Brève définition du contrat

Sophie Le Mer

Citer cet article

Référence électronique

Le Mer, S. (2022). Brève définition du contrat. La dématérialisation comme levier d’optimisation du métier d’asset manager. Pour une meilleure valorisation des actifs de son portefeuille. Mis en ligne le 31 octobre 2022, Cahiers ESPI2R, consulté le 07 décembre 2022. URL : https://www.cahiers-espi2r.fr/893

Comme expliqué en propos liminaire, la dématérialisation est un procédé qui vise à supprimer le support papier des documents au profit de fichiers électroniques. De plus en plus de sociétés optent pour la dématérialisation des documents car elle présente bon nombre d’avantages :

  • une innovation : l’amélioration de la productivité ;

  • une simplification des traitements ;

  • une avancée écologique : objectif zéro papier (mais qui ne prend pas en compte l’énergie nécessaire pour refroidir les serveurs et les terminaux des utilisateurs) ;

  • une simplification de la vie et un développement économique : il n’y a plus besoin de se déplacer ;

  • un facteur social : une amélioration dans les échanges (instantanéité) ;

  • un gain de temps consacré à la recherche de documents ;

  • la division par 10 de l’espace et du budget consacrés aux archives ;

  • la sécurisation des données archivées.

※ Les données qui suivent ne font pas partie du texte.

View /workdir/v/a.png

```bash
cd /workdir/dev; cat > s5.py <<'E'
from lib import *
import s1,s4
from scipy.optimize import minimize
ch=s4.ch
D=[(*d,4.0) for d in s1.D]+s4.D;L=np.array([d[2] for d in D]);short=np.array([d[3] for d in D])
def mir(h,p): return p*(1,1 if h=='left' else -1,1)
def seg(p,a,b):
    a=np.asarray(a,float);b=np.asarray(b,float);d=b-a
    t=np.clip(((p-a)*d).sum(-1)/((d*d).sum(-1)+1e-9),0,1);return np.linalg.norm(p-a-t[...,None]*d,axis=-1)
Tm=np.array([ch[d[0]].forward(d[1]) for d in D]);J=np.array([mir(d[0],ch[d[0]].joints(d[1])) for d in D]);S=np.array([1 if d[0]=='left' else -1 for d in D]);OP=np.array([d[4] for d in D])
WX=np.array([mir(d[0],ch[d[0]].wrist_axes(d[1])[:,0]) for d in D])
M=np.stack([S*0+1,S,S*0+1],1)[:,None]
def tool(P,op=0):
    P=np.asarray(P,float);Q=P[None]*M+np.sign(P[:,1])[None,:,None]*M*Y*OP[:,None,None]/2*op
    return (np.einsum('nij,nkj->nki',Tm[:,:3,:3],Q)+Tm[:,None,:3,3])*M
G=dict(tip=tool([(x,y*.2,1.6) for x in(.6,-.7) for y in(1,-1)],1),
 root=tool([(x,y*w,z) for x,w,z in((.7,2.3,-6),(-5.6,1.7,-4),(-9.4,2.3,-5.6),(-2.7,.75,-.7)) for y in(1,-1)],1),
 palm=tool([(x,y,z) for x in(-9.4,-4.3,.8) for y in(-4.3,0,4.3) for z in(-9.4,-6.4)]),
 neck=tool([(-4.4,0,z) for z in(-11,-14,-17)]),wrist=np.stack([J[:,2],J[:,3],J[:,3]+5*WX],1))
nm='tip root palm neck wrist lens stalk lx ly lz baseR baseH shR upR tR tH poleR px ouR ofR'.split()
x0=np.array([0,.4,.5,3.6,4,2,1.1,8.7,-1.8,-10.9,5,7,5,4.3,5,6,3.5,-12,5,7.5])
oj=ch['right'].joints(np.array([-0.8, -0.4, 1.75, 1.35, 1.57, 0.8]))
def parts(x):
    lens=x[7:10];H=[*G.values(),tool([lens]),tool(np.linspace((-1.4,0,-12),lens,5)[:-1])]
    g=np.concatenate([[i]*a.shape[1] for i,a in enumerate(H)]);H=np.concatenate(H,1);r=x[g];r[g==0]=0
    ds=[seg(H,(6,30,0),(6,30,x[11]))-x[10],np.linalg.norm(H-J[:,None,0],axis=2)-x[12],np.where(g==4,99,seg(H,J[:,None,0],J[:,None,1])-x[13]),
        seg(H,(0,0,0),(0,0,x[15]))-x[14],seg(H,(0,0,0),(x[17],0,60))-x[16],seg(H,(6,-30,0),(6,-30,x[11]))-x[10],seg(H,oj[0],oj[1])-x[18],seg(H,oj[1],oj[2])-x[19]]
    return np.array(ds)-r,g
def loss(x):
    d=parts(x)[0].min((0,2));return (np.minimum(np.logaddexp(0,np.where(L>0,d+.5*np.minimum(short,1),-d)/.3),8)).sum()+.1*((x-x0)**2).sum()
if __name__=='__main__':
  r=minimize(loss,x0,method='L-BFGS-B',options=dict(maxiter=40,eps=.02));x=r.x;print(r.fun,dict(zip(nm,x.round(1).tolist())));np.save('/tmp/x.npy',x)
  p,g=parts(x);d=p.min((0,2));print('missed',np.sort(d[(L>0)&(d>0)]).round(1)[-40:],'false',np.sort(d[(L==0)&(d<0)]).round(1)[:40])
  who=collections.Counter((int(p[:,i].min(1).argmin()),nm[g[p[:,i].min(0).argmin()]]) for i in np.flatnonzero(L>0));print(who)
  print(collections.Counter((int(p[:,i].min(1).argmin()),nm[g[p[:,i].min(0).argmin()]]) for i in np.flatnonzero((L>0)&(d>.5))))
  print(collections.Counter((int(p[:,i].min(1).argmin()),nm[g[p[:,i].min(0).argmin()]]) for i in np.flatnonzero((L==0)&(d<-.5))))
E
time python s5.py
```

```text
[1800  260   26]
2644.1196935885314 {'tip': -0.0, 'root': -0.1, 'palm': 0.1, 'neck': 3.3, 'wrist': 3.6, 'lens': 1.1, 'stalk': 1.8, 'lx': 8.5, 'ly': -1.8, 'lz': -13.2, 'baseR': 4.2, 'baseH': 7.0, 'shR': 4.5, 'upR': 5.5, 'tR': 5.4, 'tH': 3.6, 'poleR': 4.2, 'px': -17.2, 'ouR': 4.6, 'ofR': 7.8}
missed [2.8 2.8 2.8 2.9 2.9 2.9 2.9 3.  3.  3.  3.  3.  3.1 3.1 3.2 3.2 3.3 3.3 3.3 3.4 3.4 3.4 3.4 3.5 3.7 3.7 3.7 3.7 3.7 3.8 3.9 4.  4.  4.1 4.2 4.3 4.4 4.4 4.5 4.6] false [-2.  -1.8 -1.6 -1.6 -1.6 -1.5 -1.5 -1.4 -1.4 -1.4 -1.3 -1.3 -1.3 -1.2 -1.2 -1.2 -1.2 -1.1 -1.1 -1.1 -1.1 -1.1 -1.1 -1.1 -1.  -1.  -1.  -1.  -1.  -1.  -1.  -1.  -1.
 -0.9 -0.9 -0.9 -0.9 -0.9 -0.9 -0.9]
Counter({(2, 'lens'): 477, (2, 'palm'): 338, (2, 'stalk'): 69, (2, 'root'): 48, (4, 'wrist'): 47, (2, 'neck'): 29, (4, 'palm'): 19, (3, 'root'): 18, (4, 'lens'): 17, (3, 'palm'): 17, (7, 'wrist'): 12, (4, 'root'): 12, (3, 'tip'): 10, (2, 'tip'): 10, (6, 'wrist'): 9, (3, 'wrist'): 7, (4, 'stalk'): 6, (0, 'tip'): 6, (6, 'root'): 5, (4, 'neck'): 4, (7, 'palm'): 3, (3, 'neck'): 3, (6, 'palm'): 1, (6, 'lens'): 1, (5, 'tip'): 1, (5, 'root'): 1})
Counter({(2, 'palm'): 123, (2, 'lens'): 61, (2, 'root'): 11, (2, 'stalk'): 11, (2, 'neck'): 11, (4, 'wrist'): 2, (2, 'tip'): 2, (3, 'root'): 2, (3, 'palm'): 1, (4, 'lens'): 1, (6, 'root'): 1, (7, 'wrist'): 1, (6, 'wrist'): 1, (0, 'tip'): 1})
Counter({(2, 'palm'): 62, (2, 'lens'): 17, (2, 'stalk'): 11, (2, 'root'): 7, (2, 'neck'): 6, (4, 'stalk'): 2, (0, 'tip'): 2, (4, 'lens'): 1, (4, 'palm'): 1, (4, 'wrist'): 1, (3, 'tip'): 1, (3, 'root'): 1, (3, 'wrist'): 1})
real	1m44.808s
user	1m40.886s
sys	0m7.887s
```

Ces avantages impactent directement le métier d’asset manager et contribuent à faire de la dématérialisation un levier d’optimisation de ses pratiques professionnelles pour améliorer la gestion de ses propres archives.

Néanmoins, pour ne pas anéantir la valeur juridique des documents qu’il dématérialise, il ne doit pas négliger la définition juridique du contrat afin d’en faire bonne application dans le cadre de la dématérialisation de son service. Il se doit aussi d’analyser les caractéristiques de la signature électronique qui donne à l’engagement sa valeur juridique, de prendre en compte le respect de la confidentialité des données stockées sur les serveurs et d’analyser la preuve qu’elle fournit.

L’article 1101 du Code civil définit le contrat comme « un accord de volontés entre deux ou plusieurs personnes destiné à créer, modifier, transmettre ou éteindre des obligations ». Le contrat peut être verbal ou écrit. Néanmoins, en matière de dématérialisation, seul le contrat écrit a un intérêt à être traité puisqu’il va être le seul à nécessiter un changement de forme.

L’article 1128 du Code civil, quant à lui, donne les conditions de validité du contrat. Il dispose que « sont nécessaires à la validité d’un contrat :

  • 1° Le consentement des parties ;

  • 2° Leur capacité de contracter ;

  • 3° Un contenu licite et certain ».

Le contrat écrit est donc initialement l’acte faisant foi de l’engagement synallagmatique pris entre les parties et de leur capacité à le contracter. Il est indispensable en ce qu’il permet de régir les rapports entre les parties. C’est, en effet, l’apport de l’adage « Les conventions légalement formées tiennent lieu de loi à ceux qui les ont faites »1.

Le contrat écrit est le seul moyen de preuve de cet engagement des parties en cas de litige menant à un contentieux judiciaire qui engagerait plus de 1 500 euros (article 1359 du Code civil), montant très rapidement dépassé en matière immobilière.

Initialement, pour assurer l’intégrité de la preuve, l’acte joint au procès devait être un original signé manuscritement par les parties, car l’étude d’un graphologue permettait de certifier incontestablement l’apposition de l’accord de volonté des parties et d’attester de leurs identités.

Le principal problème juridique que pose la dématérialisation est donc la question de la force probante en tant que preuve judiciairement recevable des actes dématérialisés de par les questions d’intégrité qui peuvent légitimement être soulevées au sujet de la signature électronique.

En l’espèce, par exemple, avant d’enclencher un processus de dématérialisation dans un service d’asset management, il est indispensable de s’assurer de la valeur juridique des documents dématérialisés tels que les baux et, par conséquent, de la recevabilité légale de la signature électronique.

1 NDÉ. Il s’agit de la première phrase de l’ancienne version de l’article 1134 du Code civil, en vigueur du 17 février 1804 au 01 octobre 2016.

1 NDÉ. Il s’agit de la première phrase de l’ancienne version de l’article 1134 du Code civil, en vigueur du 17 février 1804 au 01 octobre 2016.